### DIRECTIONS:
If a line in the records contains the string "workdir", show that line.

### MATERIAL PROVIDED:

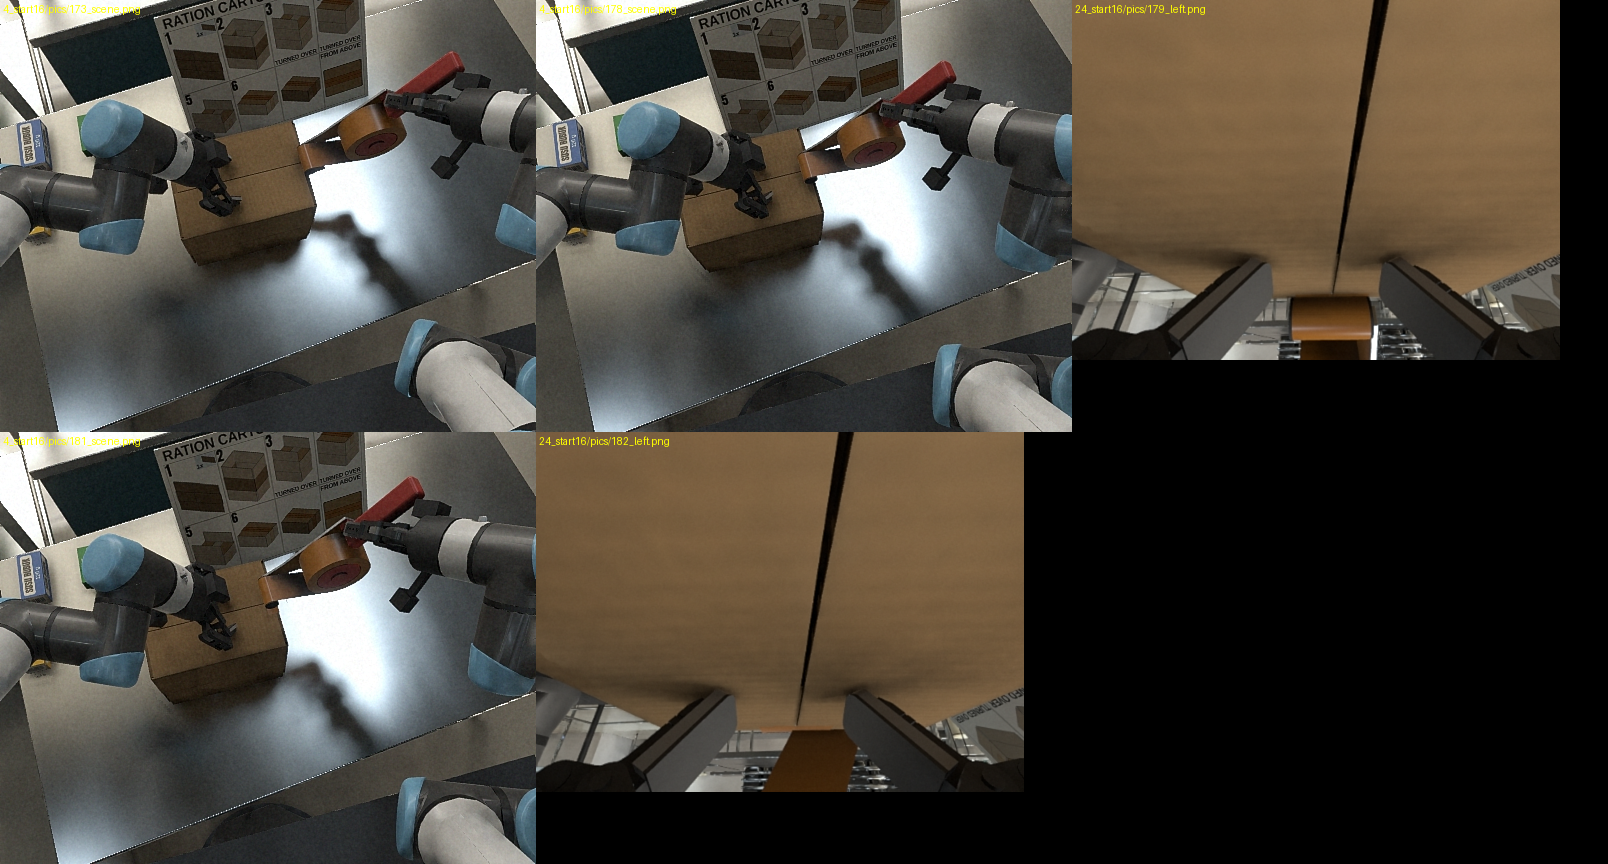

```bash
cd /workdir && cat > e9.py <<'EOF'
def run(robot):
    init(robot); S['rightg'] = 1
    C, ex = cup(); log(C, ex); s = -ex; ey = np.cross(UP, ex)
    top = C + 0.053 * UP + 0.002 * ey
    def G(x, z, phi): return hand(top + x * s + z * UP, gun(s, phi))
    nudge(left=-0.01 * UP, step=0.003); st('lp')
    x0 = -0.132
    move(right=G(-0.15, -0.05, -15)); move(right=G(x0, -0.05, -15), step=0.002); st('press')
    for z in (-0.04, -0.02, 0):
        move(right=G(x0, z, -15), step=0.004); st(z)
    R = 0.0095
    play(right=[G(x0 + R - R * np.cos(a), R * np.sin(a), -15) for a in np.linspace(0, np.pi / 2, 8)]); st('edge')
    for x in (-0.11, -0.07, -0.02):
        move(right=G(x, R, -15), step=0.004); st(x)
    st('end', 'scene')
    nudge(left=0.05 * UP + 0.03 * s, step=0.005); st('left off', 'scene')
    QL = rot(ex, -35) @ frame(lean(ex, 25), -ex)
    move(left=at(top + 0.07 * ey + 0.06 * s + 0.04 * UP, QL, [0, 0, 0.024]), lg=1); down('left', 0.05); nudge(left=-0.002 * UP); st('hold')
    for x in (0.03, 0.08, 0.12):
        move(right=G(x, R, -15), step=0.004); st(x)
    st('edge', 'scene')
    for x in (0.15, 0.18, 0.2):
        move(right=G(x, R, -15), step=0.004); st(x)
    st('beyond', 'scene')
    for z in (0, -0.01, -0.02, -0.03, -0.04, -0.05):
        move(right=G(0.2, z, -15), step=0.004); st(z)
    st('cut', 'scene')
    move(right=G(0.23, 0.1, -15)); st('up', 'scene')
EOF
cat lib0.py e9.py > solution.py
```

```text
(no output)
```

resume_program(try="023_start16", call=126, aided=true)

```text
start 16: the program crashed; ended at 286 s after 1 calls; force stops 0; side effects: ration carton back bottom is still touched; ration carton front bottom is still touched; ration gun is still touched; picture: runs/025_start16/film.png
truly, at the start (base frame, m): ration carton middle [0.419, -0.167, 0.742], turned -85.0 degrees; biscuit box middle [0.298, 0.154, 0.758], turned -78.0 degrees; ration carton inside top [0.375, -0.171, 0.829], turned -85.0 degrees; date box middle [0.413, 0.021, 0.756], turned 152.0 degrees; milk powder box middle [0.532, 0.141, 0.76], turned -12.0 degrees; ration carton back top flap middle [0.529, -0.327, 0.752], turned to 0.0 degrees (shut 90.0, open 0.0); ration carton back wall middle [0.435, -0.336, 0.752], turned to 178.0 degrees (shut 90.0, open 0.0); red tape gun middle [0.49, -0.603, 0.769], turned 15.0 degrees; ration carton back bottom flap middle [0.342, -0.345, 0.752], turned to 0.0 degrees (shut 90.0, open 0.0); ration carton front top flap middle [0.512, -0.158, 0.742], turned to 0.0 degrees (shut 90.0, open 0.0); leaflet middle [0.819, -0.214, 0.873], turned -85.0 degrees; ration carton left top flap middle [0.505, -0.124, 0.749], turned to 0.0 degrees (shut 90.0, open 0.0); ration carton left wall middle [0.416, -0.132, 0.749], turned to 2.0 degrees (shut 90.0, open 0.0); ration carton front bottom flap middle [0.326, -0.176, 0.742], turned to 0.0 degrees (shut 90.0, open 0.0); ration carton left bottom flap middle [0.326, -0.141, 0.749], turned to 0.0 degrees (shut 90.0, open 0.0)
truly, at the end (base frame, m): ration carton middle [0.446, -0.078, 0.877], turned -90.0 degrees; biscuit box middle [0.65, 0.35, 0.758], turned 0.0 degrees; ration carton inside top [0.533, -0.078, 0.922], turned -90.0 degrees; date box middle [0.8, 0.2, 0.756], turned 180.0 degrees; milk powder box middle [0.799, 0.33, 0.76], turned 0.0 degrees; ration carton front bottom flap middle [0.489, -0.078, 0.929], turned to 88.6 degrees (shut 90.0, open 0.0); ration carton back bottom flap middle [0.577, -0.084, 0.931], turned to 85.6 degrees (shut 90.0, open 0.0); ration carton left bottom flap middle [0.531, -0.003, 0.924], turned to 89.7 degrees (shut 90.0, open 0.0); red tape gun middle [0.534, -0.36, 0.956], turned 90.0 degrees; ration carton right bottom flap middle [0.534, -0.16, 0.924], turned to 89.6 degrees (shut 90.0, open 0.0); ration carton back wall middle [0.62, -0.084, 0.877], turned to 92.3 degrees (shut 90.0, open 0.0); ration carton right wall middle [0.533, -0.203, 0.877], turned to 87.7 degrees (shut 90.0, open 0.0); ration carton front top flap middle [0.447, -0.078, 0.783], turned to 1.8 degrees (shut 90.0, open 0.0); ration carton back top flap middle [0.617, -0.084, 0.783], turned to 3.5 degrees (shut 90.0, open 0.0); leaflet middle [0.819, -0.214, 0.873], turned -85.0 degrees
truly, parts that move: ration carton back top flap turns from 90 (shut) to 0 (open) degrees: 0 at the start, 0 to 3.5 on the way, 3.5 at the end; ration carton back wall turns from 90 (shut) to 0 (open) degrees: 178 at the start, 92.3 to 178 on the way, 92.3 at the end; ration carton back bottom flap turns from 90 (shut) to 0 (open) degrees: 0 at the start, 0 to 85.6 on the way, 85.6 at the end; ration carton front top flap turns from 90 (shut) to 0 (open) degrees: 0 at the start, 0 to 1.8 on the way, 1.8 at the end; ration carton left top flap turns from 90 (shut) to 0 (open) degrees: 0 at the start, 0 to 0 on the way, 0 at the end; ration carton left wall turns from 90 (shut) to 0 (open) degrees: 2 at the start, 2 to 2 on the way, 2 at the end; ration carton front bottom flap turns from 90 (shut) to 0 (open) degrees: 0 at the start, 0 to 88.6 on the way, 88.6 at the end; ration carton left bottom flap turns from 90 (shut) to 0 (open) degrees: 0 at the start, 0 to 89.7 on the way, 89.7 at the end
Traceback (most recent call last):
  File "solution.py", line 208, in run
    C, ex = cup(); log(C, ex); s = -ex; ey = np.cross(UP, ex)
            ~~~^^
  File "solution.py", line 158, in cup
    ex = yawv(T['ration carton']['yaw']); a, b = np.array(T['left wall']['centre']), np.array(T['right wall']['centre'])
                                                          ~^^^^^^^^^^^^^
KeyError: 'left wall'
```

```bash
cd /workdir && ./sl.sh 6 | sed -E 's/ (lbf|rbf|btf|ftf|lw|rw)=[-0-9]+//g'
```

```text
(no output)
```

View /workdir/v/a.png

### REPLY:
cd /workdir && cat > e9.py <<'EOF'
cd /workdir && ./sl.sh 6 | sed -E 's/ (lbf|rbf|btf|ftf|lw|rw)=[-0-9]+//g'
View /workdir/v/a.png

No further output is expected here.